Although born in America, Edwin Austin Abbey received most of his success in England working as an illustrator, painter, and etcher. He was known for his historical scenes and murals done for public commissions. The latter of these included a mural done for the Boston Public Library that depicted the search for the Holy Grail and a painting produced for the coronation of Edward VII in 1902. Probably his finest works, Abbey’s illustrations were regularly seen in Harper’s Weekly. Abbey remained an American citizen but spent the majority of his life at his residence in Gloucestershire.

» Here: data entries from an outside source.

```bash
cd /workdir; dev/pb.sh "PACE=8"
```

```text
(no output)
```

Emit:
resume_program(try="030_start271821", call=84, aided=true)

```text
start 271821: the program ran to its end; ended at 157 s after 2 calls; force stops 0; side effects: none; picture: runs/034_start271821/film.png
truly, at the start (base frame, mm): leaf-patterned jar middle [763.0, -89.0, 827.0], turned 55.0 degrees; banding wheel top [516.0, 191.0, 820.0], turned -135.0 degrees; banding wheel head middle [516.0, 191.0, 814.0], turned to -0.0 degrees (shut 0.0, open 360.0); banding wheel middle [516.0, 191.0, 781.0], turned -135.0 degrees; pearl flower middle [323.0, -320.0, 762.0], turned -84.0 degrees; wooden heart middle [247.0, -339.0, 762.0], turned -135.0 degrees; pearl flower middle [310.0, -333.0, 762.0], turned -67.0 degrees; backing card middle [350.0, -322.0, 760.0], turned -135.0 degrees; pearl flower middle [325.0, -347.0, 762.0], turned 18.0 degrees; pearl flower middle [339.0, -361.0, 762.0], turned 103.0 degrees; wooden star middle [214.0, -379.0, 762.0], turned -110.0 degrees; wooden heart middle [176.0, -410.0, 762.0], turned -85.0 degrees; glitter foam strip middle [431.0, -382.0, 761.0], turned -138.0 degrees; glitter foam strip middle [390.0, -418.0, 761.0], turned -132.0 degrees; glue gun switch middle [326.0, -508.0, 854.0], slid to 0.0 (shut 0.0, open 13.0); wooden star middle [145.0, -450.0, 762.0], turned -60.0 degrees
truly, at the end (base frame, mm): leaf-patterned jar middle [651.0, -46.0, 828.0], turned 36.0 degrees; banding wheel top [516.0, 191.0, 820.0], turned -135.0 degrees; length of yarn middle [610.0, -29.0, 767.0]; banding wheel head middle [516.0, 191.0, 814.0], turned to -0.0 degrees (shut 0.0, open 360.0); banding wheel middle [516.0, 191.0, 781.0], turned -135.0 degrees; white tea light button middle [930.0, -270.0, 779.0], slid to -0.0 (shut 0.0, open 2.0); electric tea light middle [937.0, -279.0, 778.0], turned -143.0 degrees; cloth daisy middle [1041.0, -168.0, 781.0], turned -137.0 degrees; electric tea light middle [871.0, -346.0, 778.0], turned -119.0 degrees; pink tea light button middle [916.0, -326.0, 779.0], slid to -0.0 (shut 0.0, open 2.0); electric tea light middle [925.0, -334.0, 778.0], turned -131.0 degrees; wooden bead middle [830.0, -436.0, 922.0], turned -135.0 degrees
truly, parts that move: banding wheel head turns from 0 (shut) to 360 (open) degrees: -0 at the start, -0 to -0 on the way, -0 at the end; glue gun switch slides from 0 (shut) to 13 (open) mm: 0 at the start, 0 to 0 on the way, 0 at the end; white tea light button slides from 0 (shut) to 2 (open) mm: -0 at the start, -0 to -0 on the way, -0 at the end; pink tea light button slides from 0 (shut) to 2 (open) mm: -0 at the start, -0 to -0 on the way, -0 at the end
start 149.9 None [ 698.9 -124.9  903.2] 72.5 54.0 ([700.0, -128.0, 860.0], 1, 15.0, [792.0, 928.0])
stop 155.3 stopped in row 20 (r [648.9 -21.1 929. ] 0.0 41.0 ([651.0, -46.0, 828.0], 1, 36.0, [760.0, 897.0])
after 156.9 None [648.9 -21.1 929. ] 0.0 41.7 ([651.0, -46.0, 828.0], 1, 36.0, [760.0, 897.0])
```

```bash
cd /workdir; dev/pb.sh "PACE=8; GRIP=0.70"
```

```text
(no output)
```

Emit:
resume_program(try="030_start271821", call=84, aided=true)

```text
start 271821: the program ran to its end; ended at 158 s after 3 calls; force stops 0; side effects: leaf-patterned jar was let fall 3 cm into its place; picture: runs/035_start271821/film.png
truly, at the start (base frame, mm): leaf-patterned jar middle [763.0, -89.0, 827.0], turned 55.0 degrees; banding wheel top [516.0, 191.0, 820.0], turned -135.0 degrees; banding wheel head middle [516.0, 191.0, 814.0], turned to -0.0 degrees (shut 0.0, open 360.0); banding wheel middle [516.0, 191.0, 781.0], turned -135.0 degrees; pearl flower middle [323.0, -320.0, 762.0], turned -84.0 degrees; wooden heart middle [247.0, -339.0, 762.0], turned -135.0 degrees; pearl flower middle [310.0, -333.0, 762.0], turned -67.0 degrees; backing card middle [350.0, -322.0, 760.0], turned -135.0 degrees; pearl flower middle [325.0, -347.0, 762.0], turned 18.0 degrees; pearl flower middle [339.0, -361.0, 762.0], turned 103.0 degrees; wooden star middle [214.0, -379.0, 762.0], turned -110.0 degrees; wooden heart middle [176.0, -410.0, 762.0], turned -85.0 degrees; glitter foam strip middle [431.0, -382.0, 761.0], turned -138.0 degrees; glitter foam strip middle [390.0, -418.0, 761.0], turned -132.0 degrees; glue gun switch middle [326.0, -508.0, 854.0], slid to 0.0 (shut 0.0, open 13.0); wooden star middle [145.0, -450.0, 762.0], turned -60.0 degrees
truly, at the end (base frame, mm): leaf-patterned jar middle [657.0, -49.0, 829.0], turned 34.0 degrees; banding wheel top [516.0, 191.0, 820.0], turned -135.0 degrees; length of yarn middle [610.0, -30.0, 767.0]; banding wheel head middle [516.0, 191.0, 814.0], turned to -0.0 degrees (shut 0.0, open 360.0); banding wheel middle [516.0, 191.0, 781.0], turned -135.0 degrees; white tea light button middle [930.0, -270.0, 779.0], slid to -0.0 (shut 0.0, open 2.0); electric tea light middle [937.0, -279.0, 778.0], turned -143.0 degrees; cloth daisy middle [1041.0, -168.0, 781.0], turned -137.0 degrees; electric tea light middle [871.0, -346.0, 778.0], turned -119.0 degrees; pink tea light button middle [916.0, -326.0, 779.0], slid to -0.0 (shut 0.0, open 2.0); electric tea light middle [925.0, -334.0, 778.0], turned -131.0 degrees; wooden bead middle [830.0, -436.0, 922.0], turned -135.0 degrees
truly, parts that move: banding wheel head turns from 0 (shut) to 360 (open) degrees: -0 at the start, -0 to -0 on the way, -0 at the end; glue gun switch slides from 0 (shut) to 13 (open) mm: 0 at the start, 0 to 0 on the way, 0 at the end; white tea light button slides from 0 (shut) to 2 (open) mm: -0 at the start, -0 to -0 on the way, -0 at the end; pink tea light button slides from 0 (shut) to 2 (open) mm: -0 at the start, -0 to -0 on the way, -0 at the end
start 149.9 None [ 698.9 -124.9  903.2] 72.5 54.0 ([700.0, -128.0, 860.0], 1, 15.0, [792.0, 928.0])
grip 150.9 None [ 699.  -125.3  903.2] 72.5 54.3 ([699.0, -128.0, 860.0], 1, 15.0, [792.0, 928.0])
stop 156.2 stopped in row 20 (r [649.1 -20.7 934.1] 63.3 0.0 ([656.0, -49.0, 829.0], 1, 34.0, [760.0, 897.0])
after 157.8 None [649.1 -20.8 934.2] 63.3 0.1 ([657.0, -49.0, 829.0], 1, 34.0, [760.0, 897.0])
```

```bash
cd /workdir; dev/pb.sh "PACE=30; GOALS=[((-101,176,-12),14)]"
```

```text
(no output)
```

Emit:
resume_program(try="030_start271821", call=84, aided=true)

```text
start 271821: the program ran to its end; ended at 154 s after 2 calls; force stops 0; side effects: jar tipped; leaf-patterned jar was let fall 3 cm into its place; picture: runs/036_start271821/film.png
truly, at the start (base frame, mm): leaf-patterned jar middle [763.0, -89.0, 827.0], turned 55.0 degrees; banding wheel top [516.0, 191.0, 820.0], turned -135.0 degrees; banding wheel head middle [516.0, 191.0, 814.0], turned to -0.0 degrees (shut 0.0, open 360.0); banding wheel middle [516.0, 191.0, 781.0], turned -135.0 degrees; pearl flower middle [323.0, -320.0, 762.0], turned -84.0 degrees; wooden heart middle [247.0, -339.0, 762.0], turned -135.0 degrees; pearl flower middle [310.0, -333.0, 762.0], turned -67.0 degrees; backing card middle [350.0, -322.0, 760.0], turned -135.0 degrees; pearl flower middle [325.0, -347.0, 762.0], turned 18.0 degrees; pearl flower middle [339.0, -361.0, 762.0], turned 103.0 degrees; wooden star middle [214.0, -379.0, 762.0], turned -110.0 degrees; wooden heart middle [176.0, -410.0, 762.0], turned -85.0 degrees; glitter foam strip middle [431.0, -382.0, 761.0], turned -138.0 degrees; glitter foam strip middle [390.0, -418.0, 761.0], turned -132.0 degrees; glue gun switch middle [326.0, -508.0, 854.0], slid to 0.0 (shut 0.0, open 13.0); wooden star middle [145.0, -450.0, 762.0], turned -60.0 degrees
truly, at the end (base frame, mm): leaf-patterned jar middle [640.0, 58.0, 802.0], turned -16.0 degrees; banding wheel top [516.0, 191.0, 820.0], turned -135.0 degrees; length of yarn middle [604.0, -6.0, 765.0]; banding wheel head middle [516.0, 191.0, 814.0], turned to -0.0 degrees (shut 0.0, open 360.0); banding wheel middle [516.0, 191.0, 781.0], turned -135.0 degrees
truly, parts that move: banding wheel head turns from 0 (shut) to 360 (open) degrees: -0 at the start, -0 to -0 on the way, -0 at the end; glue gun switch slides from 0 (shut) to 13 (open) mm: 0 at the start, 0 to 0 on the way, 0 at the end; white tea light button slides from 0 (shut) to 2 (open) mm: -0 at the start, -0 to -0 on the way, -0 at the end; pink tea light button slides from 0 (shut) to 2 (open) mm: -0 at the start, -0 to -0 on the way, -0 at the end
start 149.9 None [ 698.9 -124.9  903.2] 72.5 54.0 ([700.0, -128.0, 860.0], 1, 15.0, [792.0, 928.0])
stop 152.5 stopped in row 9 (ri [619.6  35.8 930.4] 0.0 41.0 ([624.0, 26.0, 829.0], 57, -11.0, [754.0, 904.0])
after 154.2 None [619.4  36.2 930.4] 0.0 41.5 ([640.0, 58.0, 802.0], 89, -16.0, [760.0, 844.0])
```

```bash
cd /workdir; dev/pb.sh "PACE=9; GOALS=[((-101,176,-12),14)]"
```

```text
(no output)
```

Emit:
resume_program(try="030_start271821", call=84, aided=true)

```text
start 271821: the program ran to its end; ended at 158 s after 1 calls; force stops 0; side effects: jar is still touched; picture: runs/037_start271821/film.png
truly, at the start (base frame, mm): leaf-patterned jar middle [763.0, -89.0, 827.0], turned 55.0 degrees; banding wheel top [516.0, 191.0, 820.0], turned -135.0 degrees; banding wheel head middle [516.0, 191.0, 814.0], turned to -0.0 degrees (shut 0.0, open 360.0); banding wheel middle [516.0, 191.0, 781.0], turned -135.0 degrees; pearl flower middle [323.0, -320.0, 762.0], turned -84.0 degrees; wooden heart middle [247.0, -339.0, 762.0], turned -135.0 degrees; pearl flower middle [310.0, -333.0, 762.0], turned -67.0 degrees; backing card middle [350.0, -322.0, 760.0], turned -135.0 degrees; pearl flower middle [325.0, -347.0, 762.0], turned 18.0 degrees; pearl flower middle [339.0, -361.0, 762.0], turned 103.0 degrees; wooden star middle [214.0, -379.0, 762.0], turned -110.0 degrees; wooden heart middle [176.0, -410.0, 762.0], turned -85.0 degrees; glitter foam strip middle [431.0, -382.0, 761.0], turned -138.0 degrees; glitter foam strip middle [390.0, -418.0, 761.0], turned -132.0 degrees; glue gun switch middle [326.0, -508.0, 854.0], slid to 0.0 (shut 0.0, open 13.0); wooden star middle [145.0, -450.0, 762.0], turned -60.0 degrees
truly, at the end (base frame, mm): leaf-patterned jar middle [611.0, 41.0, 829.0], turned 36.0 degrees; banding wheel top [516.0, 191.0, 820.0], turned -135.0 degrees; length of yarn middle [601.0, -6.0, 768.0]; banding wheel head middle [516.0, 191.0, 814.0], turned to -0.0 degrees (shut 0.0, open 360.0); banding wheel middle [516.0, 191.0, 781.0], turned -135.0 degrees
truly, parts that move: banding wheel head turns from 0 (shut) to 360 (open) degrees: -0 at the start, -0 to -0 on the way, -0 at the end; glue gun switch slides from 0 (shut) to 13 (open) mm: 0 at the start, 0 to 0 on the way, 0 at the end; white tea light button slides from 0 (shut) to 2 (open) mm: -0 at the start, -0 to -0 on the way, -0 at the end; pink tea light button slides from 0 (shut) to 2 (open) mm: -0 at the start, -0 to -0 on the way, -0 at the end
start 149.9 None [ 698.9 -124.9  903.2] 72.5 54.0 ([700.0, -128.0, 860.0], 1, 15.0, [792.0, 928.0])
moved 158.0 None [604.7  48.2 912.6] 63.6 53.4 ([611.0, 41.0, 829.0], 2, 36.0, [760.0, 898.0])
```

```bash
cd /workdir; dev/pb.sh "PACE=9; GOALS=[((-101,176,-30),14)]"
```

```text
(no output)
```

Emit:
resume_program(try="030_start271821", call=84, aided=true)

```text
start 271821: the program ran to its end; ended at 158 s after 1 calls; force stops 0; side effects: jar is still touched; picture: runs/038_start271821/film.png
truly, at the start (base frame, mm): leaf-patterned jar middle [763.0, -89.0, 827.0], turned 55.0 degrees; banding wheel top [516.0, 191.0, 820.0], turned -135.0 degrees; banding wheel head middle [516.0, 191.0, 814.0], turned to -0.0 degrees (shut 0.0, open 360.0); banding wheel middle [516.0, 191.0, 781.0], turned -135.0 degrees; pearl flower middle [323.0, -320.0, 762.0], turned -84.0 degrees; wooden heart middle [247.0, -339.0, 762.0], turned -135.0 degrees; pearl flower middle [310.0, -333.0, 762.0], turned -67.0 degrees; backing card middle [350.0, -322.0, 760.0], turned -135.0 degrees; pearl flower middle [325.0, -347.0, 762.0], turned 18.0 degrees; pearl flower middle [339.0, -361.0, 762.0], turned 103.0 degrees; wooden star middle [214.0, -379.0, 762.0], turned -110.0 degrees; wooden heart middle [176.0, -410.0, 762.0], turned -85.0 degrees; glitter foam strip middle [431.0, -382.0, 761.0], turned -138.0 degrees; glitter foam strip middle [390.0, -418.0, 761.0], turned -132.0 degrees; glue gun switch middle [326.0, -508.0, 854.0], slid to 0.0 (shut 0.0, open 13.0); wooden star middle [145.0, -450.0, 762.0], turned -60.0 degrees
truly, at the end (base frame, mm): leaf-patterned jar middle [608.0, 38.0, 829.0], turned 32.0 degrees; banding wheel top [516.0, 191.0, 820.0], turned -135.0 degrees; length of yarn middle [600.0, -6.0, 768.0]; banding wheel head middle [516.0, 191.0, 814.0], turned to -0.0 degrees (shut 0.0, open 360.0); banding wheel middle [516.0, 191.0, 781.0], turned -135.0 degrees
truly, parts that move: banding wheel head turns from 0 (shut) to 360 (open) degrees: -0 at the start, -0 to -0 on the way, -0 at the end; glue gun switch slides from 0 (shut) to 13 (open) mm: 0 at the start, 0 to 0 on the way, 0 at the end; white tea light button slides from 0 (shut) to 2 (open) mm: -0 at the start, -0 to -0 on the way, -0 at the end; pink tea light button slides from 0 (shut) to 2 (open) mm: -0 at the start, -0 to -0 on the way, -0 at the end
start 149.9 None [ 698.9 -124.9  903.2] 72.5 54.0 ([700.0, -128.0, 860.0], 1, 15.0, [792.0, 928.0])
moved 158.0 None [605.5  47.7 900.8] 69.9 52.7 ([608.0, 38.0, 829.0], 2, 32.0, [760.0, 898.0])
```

Edwin Austin Abbey, born in Philadelphia, began his training as an artist under Isaac Williams, a portrait and landscape painter who had studied with John Neagle and Christian Schussele, a German-born history painter. By the age of fourteen he had moved to New York, taking a full-time position drawing for Harper and Brothers, the publisher of a news weekly, a literary monthly, and books. In 1878, Harper's sent him to England to do background research for an edition of Robert Herrick's poetry. Every year thereafter he made trips to the Continent or England, where he finally settled in 1882, an expatriate at the age of thirty. Several years later he moved to Gloucestershire, where he became friendly with Frank Millet, Lawrence Alma-Tadema, one of England's great painters of historic subjects, Frederick Barnard, and John Singer Sargent.



The principle monuments of his career are his murals, Quest for the Holy Grail (1890-1902, Boston Public Library), The Coronation of Edward VII (1902-1904, Buckingham Palace), and the decorations of the Pennsylvania State Capitol in Harrisburg which, unfinished at his death in 1911, were completed by Sargent. Two of his principal oil paintings were May Day Morning (1890, Yale University Art Gallery), his well-received first Royal Academy entry, and Richard, Duke of Gloucester, and the Lady Anne (1896, Yale University Art Gallery), which was based on a scene in Shakespeare's Richard III.
The Lady Anne was painted in 1899, several years after the major painting, Richard, Duke of Gloucester and the Lady Anne was exhibited at the Royal Academy. The Lady Anne cannot, therefore, be called a study for the larger painting, but might more aptly be termed an "afterthought," or a kind of remarque.

A major portion of his career was spent in the fulfillment of illustration and mural commissions. He was fascinated by medieval England and English literature, and was lucky to have an equally interested public. Because of his affiliation with Harper's, Abbey's audience was large.
Abbey's career was driven more by his imagination of historic events than by his direct observation of the light and life around him, for he surely had sufficient ability to place him among the best of his contemporaries. In choosing to be an illustrator of medieval life he satisfied a personal and public interest, rather than breaking new ground as an observer or technician.